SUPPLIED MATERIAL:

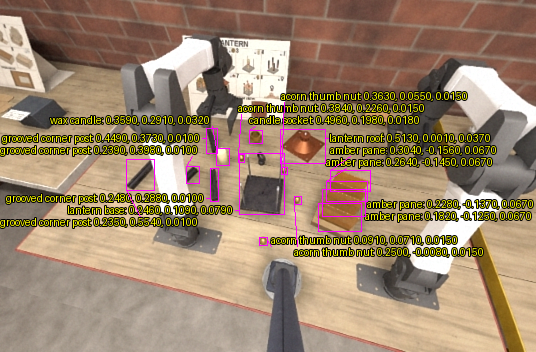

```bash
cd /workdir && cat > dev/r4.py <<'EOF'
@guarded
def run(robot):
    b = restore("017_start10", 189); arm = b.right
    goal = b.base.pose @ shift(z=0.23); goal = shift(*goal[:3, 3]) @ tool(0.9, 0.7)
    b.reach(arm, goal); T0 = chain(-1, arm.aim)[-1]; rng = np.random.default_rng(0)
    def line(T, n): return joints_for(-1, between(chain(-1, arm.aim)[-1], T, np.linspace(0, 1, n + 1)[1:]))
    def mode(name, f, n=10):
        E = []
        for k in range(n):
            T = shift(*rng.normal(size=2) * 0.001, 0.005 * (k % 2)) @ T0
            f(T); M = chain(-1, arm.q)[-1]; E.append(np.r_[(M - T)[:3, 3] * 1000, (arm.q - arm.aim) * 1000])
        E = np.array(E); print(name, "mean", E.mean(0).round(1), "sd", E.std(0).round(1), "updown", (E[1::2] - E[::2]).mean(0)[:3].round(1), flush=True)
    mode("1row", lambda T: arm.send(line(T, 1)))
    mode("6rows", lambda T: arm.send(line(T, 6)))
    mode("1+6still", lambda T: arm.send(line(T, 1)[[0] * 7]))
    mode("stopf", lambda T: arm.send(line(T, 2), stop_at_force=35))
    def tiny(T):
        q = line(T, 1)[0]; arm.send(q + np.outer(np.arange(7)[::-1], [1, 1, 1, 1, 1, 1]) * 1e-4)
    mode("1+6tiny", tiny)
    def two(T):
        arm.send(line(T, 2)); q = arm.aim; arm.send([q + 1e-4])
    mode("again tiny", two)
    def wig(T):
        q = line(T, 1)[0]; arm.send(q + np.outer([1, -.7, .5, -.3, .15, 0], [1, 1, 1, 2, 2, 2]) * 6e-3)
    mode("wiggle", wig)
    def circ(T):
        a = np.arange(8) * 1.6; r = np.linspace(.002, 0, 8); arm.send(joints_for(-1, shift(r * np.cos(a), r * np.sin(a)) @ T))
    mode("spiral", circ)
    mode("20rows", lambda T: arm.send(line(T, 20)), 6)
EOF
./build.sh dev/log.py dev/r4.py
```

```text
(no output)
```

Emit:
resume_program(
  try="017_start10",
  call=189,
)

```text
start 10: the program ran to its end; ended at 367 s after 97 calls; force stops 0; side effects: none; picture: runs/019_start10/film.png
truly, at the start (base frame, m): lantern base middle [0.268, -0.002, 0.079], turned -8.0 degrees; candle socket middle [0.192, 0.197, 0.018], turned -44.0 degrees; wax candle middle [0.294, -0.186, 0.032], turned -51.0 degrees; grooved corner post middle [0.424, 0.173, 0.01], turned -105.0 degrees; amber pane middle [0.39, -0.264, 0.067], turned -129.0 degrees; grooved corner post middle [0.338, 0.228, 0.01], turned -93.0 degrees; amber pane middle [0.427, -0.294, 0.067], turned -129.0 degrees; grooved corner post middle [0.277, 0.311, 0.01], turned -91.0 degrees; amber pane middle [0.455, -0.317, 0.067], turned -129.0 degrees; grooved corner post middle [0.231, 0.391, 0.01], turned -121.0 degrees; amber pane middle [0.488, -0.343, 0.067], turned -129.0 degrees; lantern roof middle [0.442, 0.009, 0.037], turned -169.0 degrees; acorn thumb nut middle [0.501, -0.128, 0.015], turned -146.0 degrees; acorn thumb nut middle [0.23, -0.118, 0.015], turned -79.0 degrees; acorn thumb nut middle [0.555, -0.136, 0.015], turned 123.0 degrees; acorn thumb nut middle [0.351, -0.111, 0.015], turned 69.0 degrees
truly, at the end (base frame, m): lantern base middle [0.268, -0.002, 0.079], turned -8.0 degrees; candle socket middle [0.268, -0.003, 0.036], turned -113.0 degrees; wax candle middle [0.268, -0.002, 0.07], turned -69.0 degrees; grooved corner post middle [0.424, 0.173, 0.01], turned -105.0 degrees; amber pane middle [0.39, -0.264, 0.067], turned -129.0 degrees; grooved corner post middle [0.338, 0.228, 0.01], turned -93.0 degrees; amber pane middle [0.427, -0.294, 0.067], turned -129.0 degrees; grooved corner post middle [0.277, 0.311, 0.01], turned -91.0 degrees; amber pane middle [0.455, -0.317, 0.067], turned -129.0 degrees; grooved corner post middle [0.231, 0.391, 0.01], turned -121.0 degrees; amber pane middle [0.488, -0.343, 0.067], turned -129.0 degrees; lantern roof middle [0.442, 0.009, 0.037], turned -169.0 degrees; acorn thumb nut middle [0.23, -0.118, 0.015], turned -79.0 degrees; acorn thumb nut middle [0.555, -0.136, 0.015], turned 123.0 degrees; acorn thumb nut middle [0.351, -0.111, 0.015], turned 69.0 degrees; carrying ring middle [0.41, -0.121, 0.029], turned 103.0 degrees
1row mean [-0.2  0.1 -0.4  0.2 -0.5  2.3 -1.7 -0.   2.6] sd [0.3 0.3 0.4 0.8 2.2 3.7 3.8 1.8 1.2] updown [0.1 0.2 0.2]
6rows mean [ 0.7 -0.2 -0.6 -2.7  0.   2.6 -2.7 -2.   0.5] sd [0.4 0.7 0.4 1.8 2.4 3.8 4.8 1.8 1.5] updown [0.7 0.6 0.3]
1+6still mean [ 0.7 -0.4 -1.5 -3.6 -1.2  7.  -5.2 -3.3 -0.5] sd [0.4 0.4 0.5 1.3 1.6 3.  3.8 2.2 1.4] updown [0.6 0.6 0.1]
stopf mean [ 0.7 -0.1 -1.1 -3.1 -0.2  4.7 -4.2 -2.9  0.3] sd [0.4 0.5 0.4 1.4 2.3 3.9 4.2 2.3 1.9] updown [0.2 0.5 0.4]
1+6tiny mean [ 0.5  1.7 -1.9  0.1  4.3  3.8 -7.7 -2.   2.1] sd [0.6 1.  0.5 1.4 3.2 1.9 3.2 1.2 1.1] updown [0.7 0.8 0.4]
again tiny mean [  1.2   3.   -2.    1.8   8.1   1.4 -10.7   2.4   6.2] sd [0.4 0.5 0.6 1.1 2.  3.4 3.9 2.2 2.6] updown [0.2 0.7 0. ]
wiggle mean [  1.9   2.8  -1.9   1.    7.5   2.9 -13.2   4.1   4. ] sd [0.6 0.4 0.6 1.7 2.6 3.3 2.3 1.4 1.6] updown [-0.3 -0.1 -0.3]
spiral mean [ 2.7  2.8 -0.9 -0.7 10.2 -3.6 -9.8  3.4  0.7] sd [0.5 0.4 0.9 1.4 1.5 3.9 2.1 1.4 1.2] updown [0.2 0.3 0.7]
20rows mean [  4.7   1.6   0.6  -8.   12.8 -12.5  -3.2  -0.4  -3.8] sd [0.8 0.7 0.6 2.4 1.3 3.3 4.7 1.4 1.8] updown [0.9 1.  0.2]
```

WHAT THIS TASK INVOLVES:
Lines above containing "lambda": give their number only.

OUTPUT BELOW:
5